The existence of WMD in Iraq was never central to the justification for Iraqi liberation. (That was Saddam not satisfying the conditions of the 1991 cease-fire.) But, since WMD existence was actually in dispute, their existence became central to the debate about the justification for war.

I looked back through my archives during the period leading up to the invasion and found a post I'd written on February 27th, 2003. It's about why I came to support the impending mission in Iraq. Conspicuously absent are references to WMD. They're not mentioned at all except for an aside, in passing, that they may, in fact, not exist.

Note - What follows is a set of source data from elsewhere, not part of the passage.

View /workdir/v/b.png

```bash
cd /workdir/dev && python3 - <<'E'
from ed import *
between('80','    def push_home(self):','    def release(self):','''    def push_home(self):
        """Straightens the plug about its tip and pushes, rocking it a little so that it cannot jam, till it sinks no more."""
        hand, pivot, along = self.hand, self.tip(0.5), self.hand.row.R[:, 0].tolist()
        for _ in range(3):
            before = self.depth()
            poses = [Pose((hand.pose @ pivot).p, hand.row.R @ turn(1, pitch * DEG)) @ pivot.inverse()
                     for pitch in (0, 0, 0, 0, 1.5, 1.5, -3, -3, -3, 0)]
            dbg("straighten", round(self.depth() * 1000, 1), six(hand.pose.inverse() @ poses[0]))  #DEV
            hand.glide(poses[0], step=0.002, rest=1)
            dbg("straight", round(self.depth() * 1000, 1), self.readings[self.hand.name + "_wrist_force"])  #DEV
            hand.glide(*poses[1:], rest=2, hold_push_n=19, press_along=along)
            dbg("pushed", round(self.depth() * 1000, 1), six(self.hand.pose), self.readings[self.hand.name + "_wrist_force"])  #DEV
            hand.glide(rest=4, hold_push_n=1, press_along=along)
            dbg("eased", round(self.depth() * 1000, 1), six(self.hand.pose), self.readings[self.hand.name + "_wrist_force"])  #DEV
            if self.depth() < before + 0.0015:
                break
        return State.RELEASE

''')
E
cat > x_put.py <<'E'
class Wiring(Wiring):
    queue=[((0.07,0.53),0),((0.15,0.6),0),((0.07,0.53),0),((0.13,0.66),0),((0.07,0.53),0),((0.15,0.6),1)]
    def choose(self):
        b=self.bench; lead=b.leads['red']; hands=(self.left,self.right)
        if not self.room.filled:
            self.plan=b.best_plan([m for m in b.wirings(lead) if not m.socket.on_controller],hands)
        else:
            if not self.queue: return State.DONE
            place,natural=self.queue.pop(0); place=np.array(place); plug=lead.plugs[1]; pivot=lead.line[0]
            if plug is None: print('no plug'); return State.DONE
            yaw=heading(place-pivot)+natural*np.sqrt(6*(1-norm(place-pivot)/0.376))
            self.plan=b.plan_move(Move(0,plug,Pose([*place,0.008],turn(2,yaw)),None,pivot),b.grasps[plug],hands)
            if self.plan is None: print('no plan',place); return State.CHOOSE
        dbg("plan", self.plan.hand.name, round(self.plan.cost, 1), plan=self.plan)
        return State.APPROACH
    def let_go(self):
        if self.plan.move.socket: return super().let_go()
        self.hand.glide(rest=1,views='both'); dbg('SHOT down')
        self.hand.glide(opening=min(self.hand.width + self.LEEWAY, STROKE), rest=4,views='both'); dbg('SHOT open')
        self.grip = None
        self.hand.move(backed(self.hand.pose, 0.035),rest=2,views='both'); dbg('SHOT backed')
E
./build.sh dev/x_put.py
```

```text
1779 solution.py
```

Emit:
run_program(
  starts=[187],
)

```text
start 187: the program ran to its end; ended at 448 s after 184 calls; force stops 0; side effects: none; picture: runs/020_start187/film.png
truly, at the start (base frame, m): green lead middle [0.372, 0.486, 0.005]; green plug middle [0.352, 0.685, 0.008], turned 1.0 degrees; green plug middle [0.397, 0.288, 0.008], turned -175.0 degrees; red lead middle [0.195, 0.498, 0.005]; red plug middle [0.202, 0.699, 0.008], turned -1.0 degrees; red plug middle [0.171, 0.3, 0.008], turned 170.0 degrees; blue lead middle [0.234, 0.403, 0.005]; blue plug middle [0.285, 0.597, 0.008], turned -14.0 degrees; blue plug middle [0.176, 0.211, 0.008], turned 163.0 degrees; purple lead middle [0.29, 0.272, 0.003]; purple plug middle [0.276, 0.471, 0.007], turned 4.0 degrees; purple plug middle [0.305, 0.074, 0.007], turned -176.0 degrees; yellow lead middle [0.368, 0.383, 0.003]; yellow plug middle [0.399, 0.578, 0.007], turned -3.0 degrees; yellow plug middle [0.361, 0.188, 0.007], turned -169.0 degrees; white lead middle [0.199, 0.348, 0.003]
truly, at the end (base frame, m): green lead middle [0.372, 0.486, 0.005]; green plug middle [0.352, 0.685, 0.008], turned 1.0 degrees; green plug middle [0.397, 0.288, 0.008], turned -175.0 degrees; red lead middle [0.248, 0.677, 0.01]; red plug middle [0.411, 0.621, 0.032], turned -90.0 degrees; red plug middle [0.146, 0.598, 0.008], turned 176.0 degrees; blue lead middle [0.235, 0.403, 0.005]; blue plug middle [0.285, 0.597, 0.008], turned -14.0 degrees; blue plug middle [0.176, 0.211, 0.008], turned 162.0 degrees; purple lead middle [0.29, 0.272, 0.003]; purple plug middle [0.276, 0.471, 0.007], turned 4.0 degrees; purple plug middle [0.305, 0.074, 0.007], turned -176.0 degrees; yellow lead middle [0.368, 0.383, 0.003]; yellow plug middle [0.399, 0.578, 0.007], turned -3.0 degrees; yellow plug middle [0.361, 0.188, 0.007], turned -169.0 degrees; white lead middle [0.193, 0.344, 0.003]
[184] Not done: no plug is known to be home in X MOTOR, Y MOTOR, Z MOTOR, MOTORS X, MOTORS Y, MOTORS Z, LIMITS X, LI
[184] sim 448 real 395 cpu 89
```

So, at least for me, at the time, WMD in Iraq was not considered to be a major, or deciding, factor.

This was posted on the old blogspot edition of Blather Review, which means that nobody read it. So, in the interests of remembering history rather than revising it, I present a reposting of:

WHO ARE WE TO DO THIS? (The Overdue Choice of a Reluctant Warrior)

Who are we? We're Ted Bundy, and we're Todd Beamer. We're Charles Lindberg and Charles Manson. Ghandi and Stalin are in there, too, arguing...the one determined to topple the other. When examined down to the brass tacks, is there any meaningful difference between them? Are they seperate but equal philosophers, each "right" in his own way, according to his point of view? Since they each sprang from the same human gene pool, who among us--sprung from that same muddled puddle--can pass judgement on what is right and what is wrong? On what then should our moral choices be based? Should we even bother to agonize ourselves over "moral" choices at all?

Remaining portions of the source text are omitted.